流山みりん物語
川根正教編著『流山みりん物語』を読んだ。その昔、川根氏が日経新聞に「白みりん」の発祥地は流山だというコラムを書いていたことを思い出したからである。お酢は愛知県半田市のミツカンが有名。江戸時代にお酢が普及して江戸に寿司文化が花開いた。みりんの場合も、江戸時代に調味料として普及し、ウナギかば焼きのたれやうどん、そばのめんつゆに使われた。日本料理になくてはならない調味料のひとつだ。江戸時代の食文化の発展はすべて庶民文化の豊かさの結果だった。以前、フランスのレストランの話をしたことがある。レストランの意味はrestore、回復するが語源で、病弱は人向けに肉のエキス、ブイヨンを飲ませる「療養所」のようなものだった。後に料理も出すようになったが、特にフランス革命で貴族制度が崩壊、貴族が抱えていた料理人が多く町のレストランでコックとなり、今のフランス料理が成立した。
江戸時代の日本では、庶民が豊かになり、外食の文化が発達し、日本料理の基礎が出来上がった。その背景にお酢はみりんの普及は欠かせないものだった。家康が江戸幕府を開いてから、日本酒は伊丹、灘、伏見など酒どころから下り酒といって、江戸に運ばれたが、江戸中期以降、関東地方でも醸造業が発展し、利根川の水運で江戸とつながった流山周辺に酒蔵が立つようになった。

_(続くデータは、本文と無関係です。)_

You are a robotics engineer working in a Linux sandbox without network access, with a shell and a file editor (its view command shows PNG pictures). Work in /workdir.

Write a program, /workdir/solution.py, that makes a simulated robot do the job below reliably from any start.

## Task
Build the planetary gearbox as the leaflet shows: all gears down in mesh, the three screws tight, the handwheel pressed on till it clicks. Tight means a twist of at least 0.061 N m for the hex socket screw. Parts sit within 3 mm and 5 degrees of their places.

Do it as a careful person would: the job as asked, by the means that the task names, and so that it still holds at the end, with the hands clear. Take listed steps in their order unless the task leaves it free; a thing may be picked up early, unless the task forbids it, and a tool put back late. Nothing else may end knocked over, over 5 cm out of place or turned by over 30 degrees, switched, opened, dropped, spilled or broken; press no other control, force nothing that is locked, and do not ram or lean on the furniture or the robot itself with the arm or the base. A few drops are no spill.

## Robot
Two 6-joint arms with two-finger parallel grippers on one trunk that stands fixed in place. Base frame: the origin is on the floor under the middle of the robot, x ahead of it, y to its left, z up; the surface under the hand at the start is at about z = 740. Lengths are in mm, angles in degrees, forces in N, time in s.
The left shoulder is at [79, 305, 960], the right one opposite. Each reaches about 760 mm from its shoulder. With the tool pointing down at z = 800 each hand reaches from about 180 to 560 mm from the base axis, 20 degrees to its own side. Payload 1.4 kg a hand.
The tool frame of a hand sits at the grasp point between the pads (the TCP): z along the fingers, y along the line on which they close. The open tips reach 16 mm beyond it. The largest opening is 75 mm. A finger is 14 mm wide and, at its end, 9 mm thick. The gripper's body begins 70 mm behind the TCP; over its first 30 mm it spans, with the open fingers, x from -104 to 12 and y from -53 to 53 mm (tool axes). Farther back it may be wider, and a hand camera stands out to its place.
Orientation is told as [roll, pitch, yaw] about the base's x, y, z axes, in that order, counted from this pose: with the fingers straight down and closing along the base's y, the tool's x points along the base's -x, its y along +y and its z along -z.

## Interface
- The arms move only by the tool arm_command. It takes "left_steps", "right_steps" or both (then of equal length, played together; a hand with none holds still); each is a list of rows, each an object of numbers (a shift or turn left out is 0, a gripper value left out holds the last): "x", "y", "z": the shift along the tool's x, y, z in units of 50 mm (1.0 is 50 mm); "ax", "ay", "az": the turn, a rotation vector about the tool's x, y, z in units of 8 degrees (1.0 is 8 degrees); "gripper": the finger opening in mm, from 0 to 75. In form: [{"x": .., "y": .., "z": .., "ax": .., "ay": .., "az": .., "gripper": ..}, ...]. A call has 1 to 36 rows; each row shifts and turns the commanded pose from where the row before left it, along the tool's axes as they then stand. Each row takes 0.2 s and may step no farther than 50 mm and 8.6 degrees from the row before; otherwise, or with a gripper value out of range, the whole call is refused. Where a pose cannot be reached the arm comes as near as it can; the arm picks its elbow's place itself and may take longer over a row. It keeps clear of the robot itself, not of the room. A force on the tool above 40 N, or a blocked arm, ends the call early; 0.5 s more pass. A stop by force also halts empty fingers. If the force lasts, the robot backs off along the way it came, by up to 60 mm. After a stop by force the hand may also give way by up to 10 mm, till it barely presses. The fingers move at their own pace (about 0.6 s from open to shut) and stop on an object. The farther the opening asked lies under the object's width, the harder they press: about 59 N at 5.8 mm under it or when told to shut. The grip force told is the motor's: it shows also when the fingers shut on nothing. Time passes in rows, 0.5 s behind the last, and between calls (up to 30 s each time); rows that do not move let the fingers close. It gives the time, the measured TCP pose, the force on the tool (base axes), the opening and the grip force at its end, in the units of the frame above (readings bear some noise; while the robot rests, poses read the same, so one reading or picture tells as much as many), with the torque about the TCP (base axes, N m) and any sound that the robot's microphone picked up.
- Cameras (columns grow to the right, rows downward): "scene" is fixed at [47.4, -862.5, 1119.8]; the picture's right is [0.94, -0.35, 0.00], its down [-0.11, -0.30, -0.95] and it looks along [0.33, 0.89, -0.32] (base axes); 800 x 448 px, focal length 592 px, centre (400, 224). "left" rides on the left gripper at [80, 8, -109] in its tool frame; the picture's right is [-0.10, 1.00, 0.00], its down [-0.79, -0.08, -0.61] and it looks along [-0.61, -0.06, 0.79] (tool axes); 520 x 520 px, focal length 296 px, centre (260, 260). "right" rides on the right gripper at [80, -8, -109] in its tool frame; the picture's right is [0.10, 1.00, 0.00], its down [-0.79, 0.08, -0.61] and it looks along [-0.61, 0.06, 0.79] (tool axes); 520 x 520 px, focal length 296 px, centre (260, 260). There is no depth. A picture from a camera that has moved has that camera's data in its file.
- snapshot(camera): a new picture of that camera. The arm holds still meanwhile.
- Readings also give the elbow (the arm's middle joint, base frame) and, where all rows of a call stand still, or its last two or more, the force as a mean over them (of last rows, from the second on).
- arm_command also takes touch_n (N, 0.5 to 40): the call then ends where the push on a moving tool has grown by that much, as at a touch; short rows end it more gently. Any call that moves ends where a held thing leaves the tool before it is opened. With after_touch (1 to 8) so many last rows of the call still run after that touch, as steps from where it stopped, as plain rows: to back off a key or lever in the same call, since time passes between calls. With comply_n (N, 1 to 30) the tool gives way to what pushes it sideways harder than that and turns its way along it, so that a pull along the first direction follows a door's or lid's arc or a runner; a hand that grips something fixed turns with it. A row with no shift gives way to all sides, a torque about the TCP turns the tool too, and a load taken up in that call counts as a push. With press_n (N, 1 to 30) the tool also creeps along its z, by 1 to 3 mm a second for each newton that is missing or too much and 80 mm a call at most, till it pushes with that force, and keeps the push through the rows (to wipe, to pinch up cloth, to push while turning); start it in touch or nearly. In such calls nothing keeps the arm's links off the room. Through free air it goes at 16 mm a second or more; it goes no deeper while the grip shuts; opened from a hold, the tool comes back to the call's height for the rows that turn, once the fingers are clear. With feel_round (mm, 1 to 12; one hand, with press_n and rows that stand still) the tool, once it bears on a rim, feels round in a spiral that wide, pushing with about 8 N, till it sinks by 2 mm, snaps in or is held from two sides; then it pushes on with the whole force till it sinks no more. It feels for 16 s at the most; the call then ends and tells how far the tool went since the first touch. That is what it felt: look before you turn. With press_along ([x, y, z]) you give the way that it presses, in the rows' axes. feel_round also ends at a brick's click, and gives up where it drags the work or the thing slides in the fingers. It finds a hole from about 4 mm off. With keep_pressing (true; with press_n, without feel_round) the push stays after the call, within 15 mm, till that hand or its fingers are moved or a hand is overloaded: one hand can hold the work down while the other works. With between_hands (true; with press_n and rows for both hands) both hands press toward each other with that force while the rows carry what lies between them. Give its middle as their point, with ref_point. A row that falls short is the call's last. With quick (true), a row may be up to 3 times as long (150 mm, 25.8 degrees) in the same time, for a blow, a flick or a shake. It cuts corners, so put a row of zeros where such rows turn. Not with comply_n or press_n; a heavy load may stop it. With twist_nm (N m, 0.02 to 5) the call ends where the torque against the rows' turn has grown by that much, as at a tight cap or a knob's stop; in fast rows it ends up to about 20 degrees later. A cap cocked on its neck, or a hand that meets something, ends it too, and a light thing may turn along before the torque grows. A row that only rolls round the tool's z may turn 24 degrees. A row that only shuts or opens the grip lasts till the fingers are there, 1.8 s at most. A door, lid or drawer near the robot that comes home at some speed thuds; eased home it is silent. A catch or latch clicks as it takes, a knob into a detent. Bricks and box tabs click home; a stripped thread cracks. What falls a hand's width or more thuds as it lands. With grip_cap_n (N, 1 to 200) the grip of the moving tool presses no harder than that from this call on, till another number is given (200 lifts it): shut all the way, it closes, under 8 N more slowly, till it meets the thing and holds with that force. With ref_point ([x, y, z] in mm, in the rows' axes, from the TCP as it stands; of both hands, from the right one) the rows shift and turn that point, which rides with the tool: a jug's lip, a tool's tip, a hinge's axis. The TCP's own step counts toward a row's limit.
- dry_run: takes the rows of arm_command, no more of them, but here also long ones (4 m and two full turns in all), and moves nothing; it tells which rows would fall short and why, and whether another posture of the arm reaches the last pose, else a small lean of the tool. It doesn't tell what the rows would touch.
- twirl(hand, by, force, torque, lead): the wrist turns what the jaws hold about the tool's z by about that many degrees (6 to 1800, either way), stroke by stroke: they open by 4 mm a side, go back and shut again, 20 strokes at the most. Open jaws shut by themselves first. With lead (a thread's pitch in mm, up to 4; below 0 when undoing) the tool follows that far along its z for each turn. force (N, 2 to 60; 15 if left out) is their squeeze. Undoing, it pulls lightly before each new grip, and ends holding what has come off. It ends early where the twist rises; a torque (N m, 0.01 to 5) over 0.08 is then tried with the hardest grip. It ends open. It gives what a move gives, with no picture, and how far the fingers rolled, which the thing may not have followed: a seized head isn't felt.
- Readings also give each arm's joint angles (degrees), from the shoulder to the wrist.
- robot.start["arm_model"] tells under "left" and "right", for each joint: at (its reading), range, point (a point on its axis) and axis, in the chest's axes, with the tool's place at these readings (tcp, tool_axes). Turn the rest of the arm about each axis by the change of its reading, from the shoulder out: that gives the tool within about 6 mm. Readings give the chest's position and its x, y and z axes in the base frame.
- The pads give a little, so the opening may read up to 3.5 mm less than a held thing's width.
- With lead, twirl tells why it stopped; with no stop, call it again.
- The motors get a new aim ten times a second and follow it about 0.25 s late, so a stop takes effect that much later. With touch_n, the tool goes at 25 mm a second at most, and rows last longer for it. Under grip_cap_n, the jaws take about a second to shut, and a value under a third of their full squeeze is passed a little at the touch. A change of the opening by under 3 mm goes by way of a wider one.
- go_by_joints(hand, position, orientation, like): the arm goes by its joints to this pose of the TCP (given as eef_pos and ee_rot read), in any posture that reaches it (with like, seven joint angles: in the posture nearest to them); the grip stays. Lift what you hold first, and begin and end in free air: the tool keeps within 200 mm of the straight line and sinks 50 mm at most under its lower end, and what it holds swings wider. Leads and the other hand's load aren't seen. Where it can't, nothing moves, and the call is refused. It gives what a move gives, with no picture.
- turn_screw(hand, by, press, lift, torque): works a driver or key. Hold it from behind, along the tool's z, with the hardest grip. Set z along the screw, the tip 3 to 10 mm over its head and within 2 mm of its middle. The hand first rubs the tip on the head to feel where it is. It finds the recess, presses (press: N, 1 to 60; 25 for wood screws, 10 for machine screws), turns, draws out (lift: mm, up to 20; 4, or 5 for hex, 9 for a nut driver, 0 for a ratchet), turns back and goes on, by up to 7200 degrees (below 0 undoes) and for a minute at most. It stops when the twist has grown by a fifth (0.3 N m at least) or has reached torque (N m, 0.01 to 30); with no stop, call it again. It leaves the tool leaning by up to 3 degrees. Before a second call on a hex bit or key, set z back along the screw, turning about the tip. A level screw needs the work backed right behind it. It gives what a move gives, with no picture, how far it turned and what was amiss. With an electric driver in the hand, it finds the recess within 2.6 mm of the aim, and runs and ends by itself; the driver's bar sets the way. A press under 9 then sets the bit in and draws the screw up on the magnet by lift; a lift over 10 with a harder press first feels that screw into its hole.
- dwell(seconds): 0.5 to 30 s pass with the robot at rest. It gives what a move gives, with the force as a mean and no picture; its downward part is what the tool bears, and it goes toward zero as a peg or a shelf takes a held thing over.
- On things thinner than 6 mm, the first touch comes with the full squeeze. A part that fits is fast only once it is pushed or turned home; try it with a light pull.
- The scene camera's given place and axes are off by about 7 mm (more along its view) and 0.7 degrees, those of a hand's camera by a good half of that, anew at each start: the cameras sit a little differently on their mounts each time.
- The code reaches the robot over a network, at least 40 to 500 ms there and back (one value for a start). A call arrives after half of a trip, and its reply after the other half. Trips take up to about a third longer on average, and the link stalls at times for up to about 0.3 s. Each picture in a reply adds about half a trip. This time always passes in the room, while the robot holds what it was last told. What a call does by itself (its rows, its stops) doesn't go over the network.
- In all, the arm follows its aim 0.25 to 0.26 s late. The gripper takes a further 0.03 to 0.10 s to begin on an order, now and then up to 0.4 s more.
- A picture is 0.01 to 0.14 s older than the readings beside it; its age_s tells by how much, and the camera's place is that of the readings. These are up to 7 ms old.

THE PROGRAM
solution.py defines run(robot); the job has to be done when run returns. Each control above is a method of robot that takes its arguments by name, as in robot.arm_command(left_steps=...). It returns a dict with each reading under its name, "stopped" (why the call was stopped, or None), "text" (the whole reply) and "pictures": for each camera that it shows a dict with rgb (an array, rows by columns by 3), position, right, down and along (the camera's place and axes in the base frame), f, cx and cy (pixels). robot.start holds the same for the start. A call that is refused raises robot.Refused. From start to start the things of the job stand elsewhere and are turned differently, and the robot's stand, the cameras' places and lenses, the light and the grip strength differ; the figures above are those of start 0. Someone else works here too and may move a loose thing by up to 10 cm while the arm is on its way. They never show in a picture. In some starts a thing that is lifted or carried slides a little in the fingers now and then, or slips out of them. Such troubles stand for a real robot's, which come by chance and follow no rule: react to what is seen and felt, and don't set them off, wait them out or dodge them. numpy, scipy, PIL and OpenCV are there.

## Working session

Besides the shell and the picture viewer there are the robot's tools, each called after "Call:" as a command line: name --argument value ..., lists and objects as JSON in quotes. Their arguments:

みりんは元々は甘い酒として重宝されていた。特に女性向けの酒だった。それが調味料として特化され、出荷したのは流山の商人だった。約200年前の1814年(文化11年)、酒造業を営む2代目・堀切紋次郎が開発・販売したのが、白みりん「万上」。現在はキッコーマン・ブランドで売られている。ほぼ同時期に5代目・秋元三左衛門も白みりん「天晴」を開発した。この二人がいなければ、江戸で、うなぎのかば焼きもうどん、そばも普及しなかったかもしれない。
みりんは約15度のお酒だから、販売に免許が要る。独身だった時代、スーパーにみりんは置いていなかった。酒販業組合が強く、免許がでなかったからである。代わりに酒度1%未満のみりん風味調味料が開発され、販売していた。みりんの歴史は奥深い。